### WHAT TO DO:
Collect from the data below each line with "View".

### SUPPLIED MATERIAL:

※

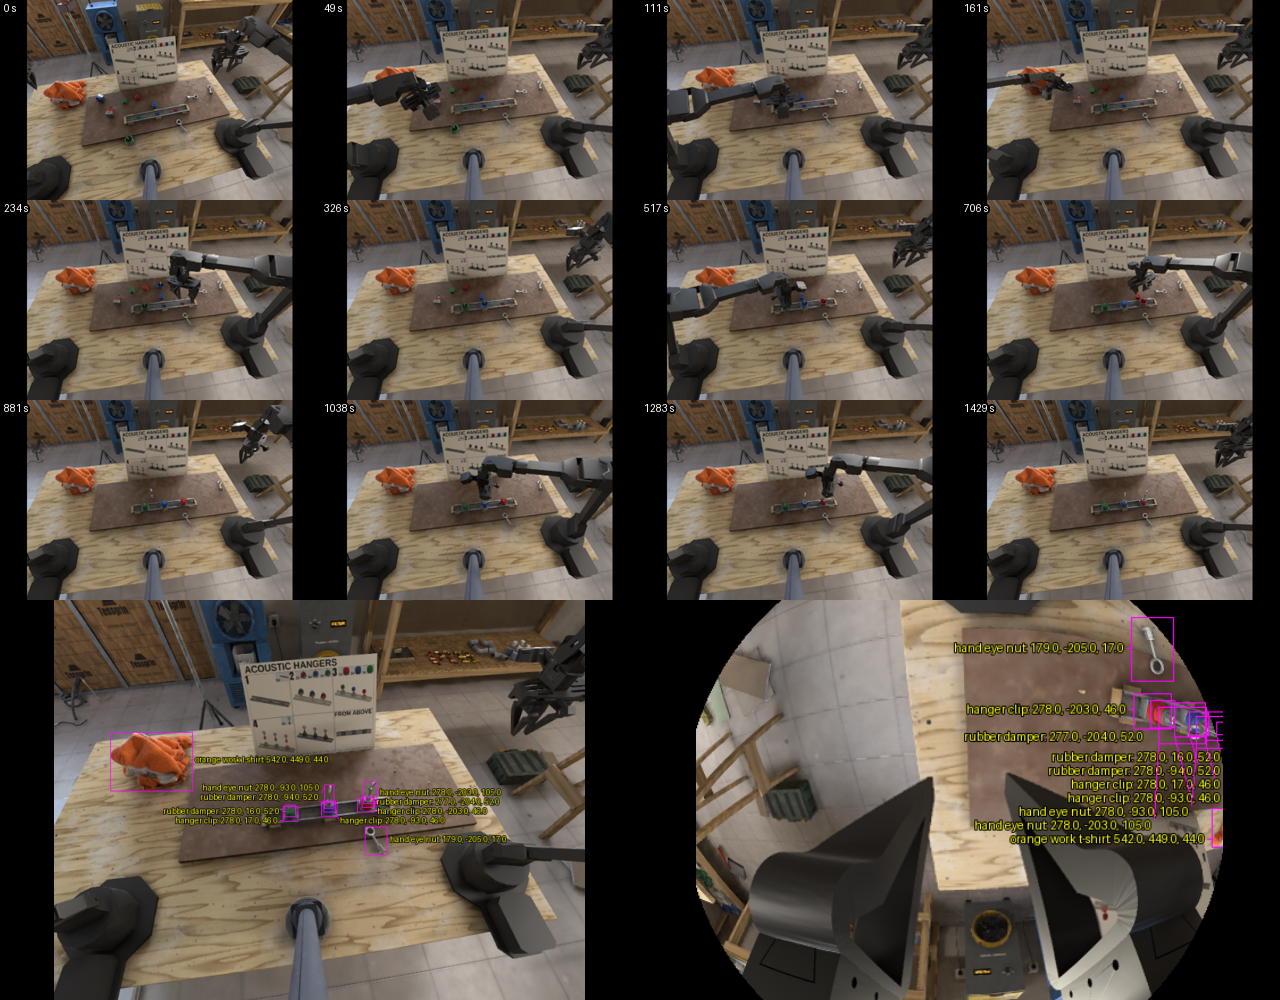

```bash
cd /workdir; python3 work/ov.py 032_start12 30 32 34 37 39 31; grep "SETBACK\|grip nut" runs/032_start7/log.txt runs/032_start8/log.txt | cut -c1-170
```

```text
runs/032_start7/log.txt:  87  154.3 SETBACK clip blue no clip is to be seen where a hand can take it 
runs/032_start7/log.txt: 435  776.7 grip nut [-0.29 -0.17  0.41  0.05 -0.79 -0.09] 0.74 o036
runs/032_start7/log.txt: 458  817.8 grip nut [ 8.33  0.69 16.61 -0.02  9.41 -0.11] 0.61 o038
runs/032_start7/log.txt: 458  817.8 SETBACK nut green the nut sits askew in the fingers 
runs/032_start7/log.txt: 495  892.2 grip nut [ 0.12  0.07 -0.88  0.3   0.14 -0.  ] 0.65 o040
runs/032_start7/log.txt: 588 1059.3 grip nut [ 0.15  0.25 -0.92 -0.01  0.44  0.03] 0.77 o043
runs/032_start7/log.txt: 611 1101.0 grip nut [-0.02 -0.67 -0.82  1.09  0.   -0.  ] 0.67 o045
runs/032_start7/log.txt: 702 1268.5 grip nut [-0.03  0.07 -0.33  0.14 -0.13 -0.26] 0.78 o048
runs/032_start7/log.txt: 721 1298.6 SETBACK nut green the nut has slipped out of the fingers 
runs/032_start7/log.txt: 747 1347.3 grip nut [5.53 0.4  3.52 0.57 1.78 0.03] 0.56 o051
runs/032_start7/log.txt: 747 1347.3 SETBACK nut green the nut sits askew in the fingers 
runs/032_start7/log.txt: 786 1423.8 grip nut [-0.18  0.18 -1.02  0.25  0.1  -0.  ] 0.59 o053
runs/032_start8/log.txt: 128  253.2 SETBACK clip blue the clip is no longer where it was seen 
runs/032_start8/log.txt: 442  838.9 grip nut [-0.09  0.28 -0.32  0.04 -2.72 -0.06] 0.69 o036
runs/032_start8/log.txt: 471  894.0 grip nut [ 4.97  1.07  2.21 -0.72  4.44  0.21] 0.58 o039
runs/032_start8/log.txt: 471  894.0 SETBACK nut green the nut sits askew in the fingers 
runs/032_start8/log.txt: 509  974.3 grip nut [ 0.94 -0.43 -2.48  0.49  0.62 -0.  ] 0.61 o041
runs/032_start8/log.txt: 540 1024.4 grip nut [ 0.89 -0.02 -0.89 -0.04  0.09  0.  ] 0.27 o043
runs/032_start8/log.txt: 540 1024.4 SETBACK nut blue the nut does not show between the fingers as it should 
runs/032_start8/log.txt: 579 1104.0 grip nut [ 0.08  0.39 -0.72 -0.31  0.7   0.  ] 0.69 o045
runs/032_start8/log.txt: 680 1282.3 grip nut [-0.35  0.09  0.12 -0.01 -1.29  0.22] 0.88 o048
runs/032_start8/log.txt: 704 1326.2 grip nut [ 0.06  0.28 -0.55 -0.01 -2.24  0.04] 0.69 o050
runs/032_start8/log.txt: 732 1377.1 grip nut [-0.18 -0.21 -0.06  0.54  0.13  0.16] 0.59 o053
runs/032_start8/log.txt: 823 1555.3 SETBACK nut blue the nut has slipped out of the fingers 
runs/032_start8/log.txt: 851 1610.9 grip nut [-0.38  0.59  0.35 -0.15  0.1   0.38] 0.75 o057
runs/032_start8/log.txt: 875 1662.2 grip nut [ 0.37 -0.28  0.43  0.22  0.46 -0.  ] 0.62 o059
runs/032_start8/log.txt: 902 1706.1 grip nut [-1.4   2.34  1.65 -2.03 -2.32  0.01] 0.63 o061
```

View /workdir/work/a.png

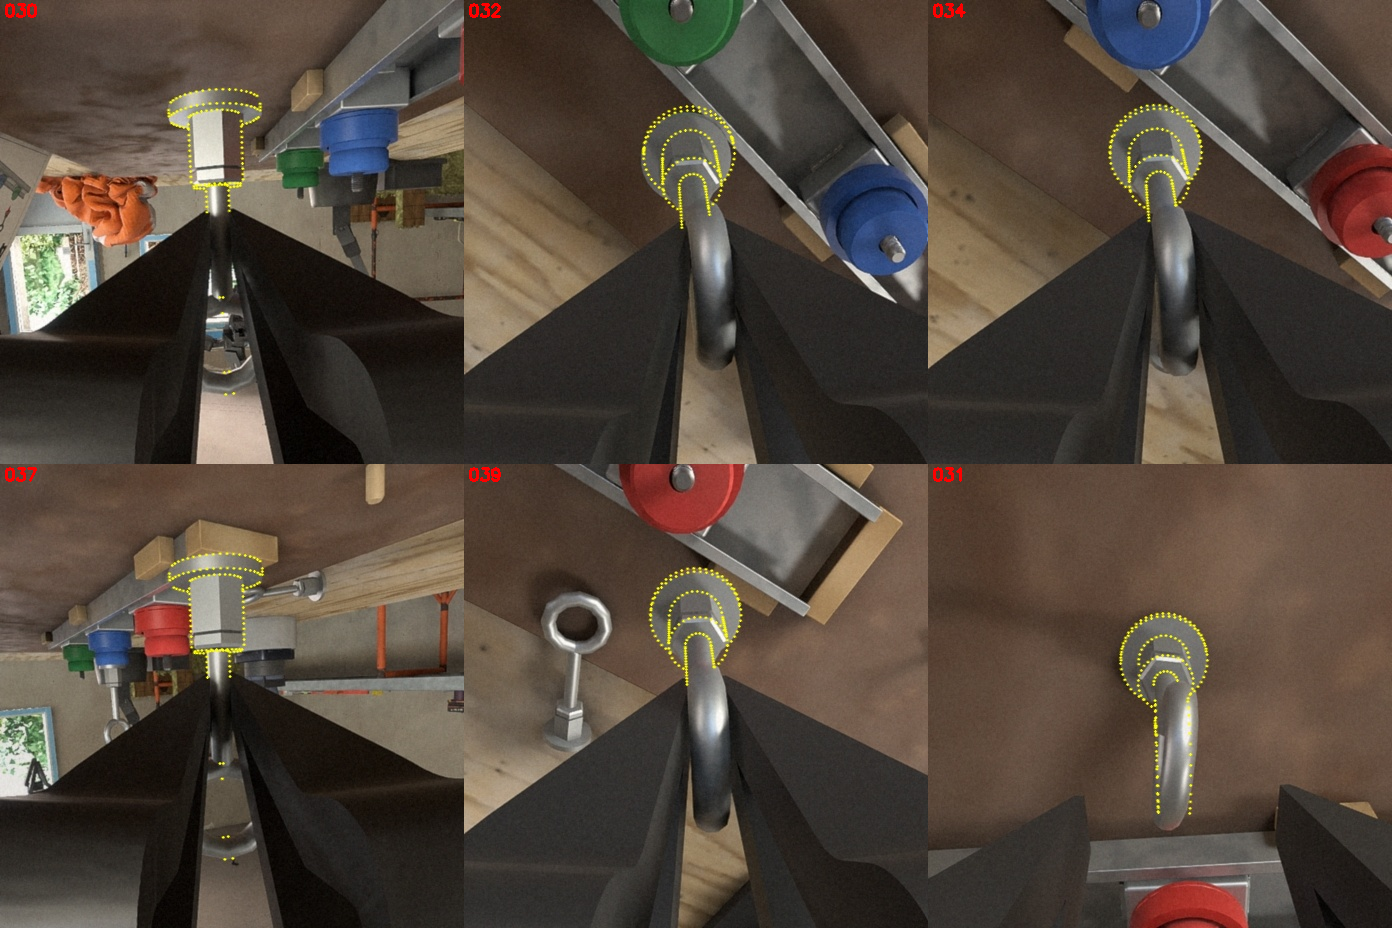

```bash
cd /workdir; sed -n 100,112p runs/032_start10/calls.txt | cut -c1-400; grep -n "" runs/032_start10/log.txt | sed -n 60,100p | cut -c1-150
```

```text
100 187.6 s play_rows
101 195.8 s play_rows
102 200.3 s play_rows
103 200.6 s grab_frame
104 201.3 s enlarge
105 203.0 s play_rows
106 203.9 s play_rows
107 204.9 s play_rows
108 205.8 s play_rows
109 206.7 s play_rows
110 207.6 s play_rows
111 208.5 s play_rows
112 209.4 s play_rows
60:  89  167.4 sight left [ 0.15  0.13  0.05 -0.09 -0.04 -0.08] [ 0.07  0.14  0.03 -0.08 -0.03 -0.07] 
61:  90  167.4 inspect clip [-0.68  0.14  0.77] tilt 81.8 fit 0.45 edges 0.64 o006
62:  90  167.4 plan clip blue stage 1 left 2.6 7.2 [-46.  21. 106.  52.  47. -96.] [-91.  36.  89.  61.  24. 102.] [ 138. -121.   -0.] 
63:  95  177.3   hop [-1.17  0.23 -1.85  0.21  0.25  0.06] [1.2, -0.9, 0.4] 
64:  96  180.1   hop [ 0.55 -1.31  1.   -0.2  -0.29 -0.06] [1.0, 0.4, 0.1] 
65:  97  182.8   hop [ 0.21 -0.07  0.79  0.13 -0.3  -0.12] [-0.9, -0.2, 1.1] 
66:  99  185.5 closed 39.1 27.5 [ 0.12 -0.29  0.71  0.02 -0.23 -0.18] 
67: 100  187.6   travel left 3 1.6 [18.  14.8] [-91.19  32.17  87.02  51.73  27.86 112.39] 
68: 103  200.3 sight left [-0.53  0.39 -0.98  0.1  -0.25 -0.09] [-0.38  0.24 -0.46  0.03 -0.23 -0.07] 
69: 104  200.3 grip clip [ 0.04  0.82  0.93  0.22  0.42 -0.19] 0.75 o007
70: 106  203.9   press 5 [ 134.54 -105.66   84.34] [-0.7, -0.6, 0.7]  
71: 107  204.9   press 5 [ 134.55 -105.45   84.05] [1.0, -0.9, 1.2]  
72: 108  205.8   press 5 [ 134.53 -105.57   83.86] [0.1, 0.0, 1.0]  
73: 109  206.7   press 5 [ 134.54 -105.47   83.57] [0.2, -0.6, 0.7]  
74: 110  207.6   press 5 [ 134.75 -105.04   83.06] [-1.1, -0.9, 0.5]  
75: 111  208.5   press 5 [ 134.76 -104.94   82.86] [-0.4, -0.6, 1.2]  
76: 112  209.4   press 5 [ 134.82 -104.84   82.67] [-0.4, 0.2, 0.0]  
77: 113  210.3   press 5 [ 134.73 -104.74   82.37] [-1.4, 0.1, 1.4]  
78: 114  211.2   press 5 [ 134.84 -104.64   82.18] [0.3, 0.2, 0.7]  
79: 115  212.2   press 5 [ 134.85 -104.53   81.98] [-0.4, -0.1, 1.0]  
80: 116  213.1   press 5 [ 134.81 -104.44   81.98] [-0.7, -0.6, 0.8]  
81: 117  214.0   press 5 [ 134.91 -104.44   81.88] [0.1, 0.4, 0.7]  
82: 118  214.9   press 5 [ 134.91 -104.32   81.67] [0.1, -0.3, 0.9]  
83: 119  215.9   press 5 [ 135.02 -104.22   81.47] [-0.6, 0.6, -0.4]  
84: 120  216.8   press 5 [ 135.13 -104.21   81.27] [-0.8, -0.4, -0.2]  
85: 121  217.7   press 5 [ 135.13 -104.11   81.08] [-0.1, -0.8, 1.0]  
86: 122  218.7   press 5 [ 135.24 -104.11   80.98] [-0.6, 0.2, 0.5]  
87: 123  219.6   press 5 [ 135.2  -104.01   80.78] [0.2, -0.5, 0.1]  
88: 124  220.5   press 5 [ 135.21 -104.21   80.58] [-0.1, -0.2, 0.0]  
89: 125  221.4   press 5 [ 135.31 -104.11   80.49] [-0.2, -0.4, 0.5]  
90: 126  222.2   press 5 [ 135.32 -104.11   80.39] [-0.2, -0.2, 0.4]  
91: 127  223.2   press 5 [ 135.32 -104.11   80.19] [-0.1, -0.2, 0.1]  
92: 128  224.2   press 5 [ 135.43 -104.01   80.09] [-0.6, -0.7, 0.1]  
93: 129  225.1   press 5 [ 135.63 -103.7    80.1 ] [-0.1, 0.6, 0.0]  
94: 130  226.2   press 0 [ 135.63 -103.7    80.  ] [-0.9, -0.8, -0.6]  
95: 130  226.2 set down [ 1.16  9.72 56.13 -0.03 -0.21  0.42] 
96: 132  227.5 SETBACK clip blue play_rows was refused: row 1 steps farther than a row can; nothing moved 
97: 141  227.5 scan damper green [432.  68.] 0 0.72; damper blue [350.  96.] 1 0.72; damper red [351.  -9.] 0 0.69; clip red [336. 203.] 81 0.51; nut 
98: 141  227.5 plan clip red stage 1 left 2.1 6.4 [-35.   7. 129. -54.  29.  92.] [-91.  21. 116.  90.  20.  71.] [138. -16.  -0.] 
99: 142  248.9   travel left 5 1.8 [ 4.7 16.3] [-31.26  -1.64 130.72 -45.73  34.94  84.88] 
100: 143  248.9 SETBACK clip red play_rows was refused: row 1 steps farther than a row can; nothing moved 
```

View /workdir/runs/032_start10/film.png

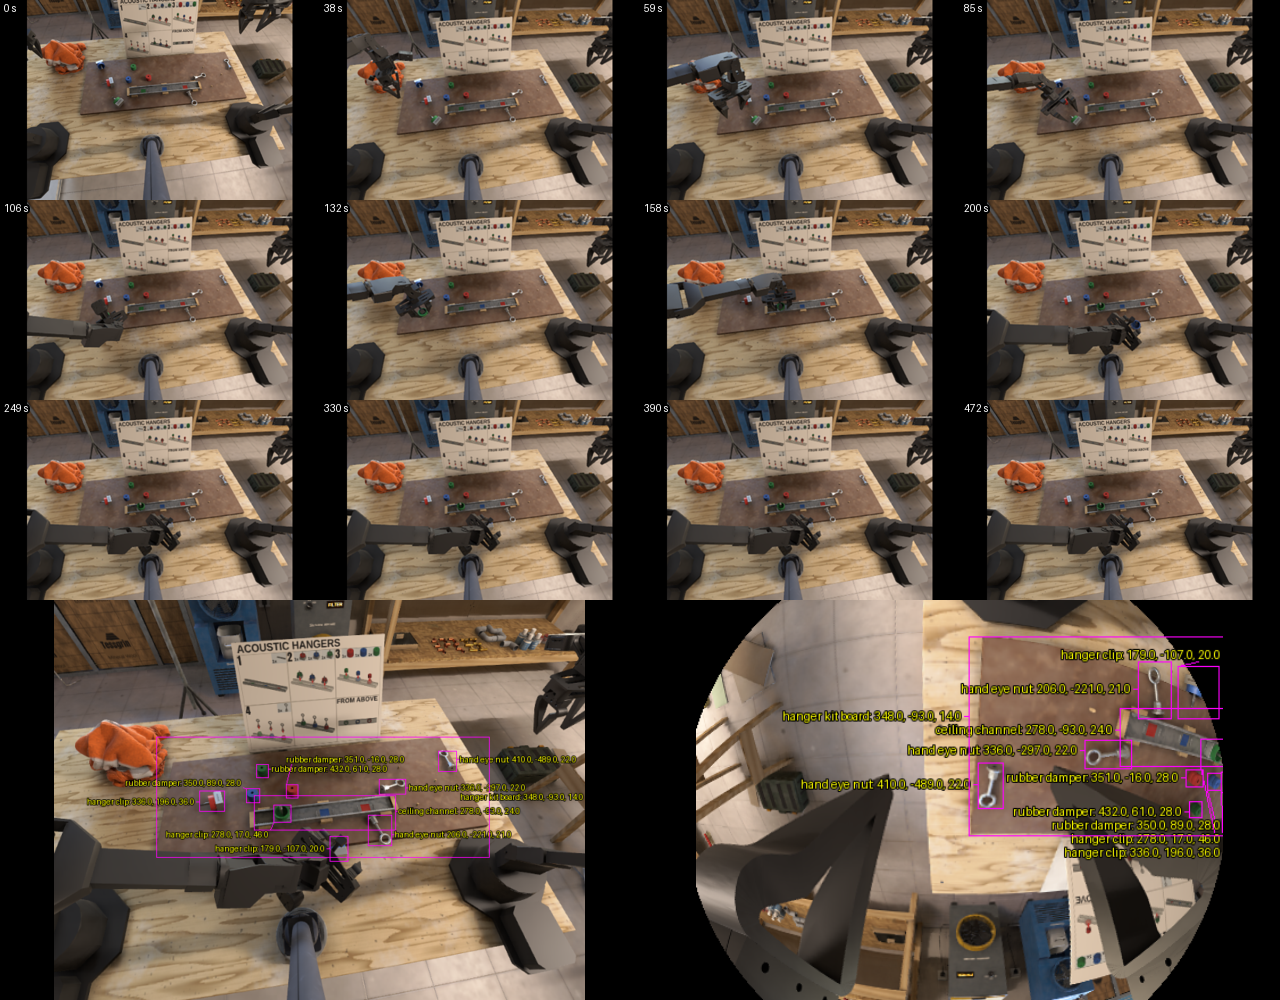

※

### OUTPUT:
View /workdir/work/a.png
View /workdir/runs/032_start10/film.png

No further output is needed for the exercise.